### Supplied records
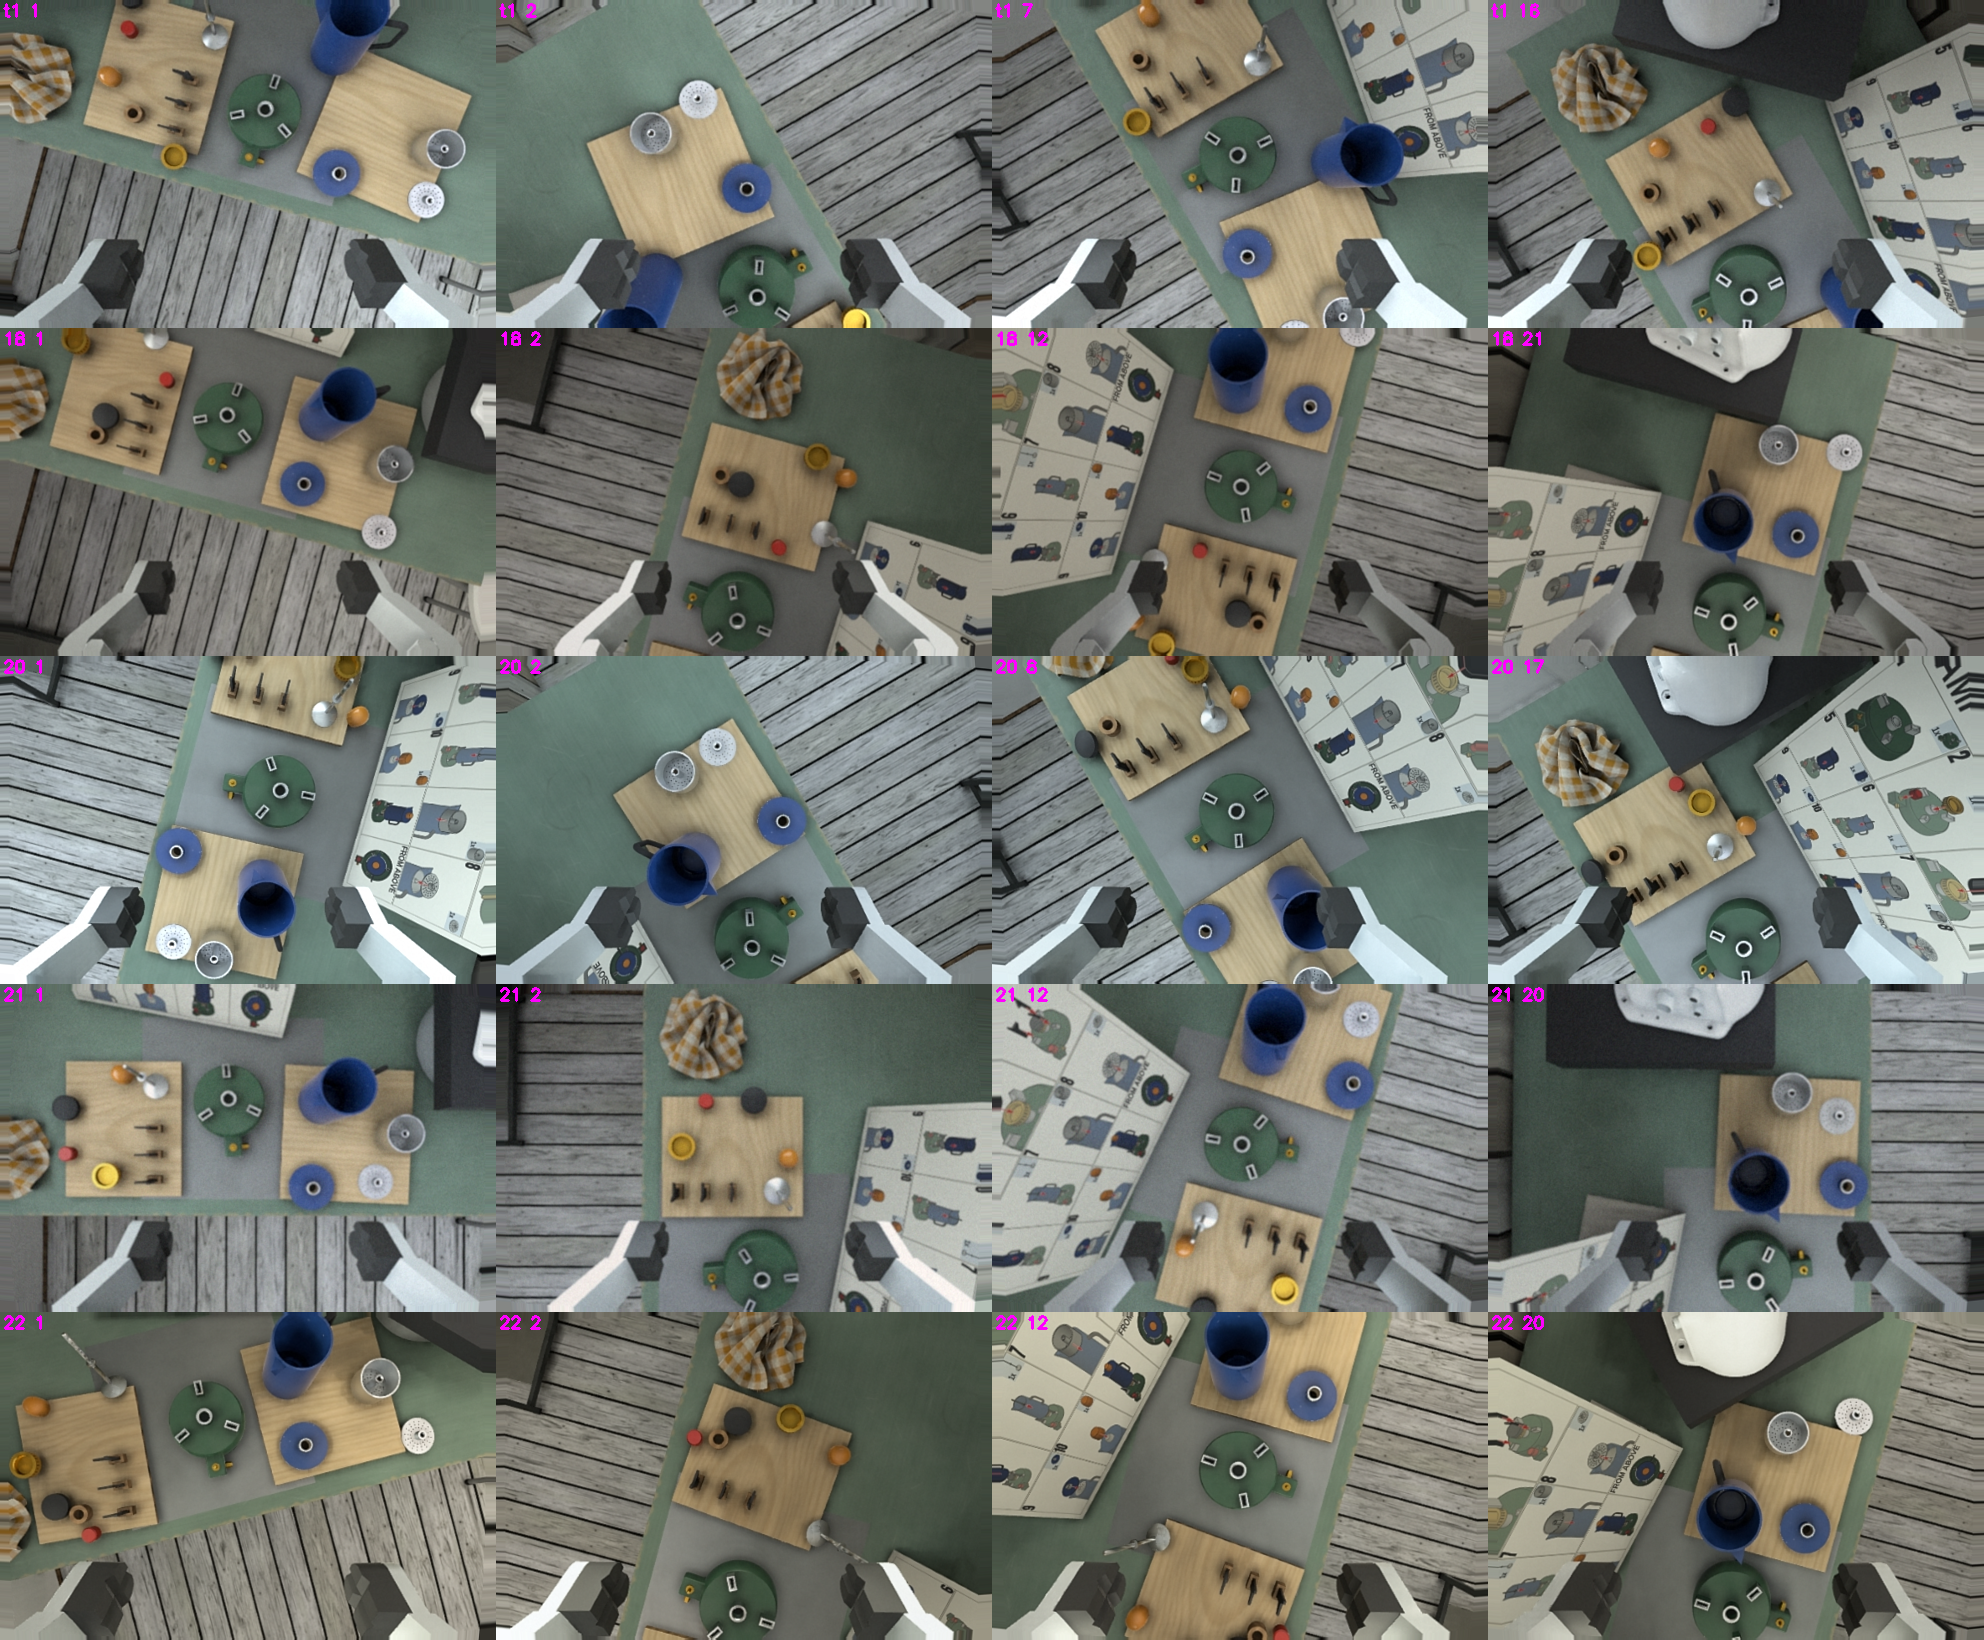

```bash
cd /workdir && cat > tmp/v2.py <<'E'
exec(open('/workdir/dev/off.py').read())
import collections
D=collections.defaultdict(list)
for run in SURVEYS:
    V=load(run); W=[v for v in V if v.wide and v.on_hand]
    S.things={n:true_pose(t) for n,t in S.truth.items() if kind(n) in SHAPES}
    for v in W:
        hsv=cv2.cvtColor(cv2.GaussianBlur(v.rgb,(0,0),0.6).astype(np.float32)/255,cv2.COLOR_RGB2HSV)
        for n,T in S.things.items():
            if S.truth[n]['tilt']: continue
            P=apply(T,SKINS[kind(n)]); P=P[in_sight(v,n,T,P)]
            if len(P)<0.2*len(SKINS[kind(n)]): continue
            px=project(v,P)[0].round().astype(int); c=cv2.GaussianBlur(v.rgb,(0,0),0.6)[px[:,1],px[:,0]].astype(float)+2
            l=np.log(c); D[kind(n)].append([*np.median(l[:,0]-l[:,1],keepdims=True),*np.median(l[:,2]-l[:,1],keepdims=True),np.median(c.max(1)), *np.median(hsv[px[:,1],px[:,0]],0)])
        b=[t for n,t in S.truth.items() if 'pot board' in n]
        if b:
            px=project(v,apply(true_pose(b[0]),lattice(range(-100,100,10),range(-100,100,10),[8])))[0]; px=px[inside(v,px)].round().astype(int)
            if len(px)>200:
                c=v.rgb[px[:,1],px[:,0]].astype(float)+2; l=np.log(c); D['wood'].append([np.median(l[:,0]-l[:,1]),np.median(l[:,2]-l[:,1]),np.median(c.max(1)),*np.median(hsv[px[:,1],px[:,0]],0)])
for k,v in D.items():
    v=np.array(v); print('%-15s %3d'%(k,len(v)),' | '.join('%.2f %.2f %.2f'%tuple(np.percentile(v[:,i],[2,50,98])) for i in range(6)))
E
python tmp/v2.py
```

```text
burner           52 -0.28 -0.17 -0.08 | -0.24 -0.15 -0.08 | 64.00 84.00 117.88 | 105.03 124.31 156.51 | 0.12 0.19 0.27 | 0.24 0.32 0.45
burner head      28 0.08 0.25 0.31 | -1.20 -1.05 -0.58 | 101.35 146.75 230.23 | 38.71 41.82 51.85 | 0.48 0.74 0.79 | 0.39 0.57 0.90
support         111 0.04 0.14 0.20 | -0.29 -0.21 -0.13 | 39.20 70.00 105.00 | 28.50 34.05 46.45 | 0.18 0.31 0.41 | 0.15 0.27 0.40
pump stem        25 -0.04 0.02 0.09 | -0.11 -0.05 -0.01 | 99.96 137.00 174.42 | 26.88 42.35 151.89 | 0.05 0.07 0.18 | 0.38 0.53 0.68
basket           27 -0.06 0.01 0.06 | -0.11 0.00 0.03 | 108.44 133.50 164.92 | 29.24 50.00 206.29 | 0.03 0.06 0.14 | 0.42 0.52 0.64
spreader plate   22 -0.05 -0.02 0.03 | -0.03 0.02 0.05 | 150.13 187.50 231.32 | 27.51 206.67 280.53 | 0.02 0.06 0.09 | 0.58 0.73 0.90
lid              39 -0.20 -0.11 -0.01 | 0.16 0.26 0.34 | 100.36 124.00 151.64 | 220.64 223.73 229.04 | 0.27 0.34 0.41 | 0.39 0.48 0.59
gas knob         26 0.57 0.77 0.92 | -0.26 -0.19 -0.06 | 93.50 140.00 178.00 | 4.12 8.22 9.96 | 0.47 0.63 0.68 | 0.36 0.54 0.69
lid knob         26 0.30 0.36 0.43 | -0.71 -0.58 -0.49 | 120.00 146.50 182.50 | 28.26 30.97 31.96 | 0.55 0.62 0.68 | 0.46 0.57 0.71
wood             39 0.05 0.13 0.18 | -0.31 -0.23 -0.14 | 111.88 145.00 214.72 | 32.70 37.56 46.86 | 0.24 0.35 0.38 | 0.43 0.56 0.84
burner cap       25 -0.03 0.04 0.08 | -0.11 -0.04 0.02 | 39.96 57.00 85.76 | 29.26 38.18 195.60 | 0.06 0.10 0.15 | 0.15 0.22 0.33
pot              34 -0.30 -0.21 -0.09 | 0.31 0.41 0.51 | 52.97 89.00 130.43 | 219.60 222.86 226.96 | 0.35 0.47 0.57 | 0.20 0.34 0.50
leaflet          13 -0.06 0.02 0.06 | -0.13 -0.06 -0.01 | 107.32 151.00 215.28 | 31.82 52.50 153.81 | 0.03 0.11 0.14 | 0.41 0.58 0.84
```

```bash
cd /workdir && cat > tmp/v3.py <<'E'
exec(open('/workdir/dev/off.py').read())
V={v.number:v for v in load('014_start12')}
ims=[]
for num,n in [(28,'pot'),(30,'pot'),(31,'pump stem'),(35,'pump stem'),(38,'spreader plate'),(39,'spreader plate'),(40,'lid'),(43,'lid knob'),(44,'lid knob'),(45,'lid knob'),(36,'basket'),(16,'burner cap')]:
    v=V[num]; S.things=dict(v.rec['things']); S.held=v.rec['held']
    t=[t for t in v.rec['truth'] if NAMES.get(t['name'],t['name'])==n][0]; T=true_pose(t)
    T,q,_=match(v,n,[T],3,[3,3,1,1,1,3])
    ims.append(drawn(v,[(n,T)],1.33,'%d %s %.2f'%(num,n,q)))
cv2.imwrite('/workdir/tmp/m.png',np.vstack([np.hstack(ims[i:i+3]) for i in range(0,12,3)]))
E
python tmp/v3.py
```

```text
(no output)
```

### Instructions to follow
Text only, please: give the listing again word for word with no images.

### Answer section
```bash
cd /workdir && cat > tmp/v2.py <<'E'
exec(open('/workdir/dev/off.py').read())
import collections
D=collections.defaultdict(list)
for run in SURVEYS:
    V=load(run); W=[v for v in V if v.wide and v.on_hand]
    S.things={n:true_pose(t) for n,t in S.truth.items() if kind(n) in SHAPES}
    for v in W:
        hsv=cv2.cvtColor(cv2.GaussianBlur(v.rgb,(0,0),0.6).astype(np.float32)/255,cv2.COLOR_RGB2HSV)
        for n,T in S.things.items():
            if S.truth[n]['tilt']: continue
            P=apply(T,SKINS[kind(n)]); P=P[in_sight(v,n,T,P)]
            if len(P)<0.2*len(SKINS[kind(n)]): continue
            px=project(v,P)[0].round().astype(int); c=cv2.GaussianBlur(v.rgb,(0,0),0.6)[px[:,1],px[:,0]].astype(float)+2
            l=np.log(c); D[kind(n)].append([*np.median(l[:,0]-l[:,1],keepdims=True),*np.median(l[:,2]-l[:,1],keepdims=True),np.median(c.max(1)), *np.median(hsv[px[:,1],px[:,0]],0)])
        b=[t for n,t in S.truth.items() if 'pot board' in n]
        if b:
            px=project(v,apply(true_pose(b[0]),lattice(range(-100,100,10),range(-100,100,10),[8])))[0]; px=px[inside(v,px)].round().astype(int)
            if len(px)>200:
                c=v.rgb[px[:,1],px[:,0]].astype(float)+2; l=np.log(c); D['wood'].append([np.median(l[:,0]-l[:,1]),np.median(l[:,2]-l[:,1]),np.median(c.max(1)),*np.median(hsv[px[:,1],px[:,0]],0)])
for k,v in D.items():
    v=np.array(v); print('%-15s %3d'%(k,len(v)),' | '.join('%.2f %.2f %.2f'%tuple(np.percentile(v[:,i],[2,50,98])) for i in range(6)))
E
python tmp/v2.py
```

```text
burner           52 -0.28 -0.17 -0.08 | -0.24 -0.15 -0.08 | 64.00 84.00 117.88 | 105.03 124.31 156.51 | 0.12 0.19 0.27 | 0.24 0.32 0.45
burner head      28 0.08 0.25 0.31 | -1.20 -1.05 -0.58 | 101.35 146.75 230.23 | 38.71 41.82 51.85 | 0.48 0.74 0.79 | 0.39 0.57 0.90
support         111 0.04 0.14 0.20 | -0.29 -0.21 -0.13 | 39.20 70.00 105.00 | 28.50 34.05 46.45 | 0.18 0.31 0.41 | 0.15 0.27 0.40
pump stem        25 -0.04 0.02 0.09 | -0.11 -0.05 -0.01 | 99.96 137.00 174.42 | 26.88 42.35 151.89 | 0.05 0.07 0.18 | 0.38 0.53 0.68
basket           27 -0.06 0.01 0.06 | -0.11 0.00 0.03 | 108.44 133.50 164.92 | 29.24 50.00 206.29 | 0.03 0.06 0.14 | 0.42 0.52 0.64
spreader plate   22 -0.05 -0.02 0.03 | -0.03 0.02 0.05 | 150.13 187.50 231.32 | 27.51 206.67 280.53 | 0.02 0.06 0.09 | 0.58 0.73 0.90
lid              39 -0.20 -0.11 -0.01 | 0.16 0.26 0.34 | 100.36 124.00 151.64 | 220.64 223.73 229.04 | 0.27 0.34 0.41 | 0.39 0.48 0.59
gas knob         26 0.57 0.77 0.92 | -0.26 -0.19 -0.06 | 93.50 140.00 178.00 | 4.12 8.22 9.96 | 0.47 0.63 0.68 | 0.36 0.54 0.69
lid knob         26 0.30 0.36 0.43 | -0.71 -0.58 -0.49 | 120.00 146.50 182.50 | 28.26 30.97 31.96 | 0.55 0.62 0.68 | 0.46 0.57 0.71
wood             39 0.05 0.13 0.18 | -0.31 -0.23 -0.14 | 111.88 145.00 214.72 | 32.70 37.56 46.86 | 0.24 0.35 0.38 | 0.43 0.56 0.84
burner cap       25 -0.03 0.04 0.08 | -0.11 -0.04 0.02 | 39.96 57.00 85.76 | 29.26 38.18 195.60 | 0.06 0.10 0.15 | 0.15 0.22 0.33
pot              34 -0.30 -0.21 -0.09 | 0.31 0.41 0.51 | 52.97 89.00 130.43 | 219.60 222.86 226.96 | 0.35 0.47 0.57 | 0.20 0.34 0.50
leaflet          13 -0.06 0.02 0.06 | -0.13 -0.06 -0.01 | 107.32 151.00 215.28 | 31.82 52.50 153.81 | 0.03 0.11 0.14 | 0.41 0.58 0.84
```

```bash
cd /workdir && cat > tmp/v3.py <<'E'
exec(open('/workdir/dev/off.py').read())
V={v.number:v for v in load('014_start12')}
ims=[]
for num,n in [(28,'pot'),(30,'pot'),(31,'pump stem'),(35,'pump stem'),(38,'spreader plate'),(39,'spreader plate'),(40,'lid'),(43,'lid knob'),(44,'lid knob'),(45,'lid knob'),(36,'basket'),(16,'burner cap')]:
    v=V[num]; S.things=dict(v.rec['things']); S.held=v.rec['held']
    t=[t for t in v.rec['truth'] if NAMES.get(t['name'],t['name'])==n][0]; T=true_pose(t)
    T,q,_=match(v,n,[T],3,[3,3,1,1,1,3])
    ims.append(drawn(v,[(n,T)],1.33,'%d %s %.2f'%(num,n,q)))
cv2.imwrite('/workdir/tmp/m.png',np.vstack([np.hstack(ims[i:i+3]) for i in range(0,12,3)]))
E
python tmp/v3.py
```

```text
(no output)
```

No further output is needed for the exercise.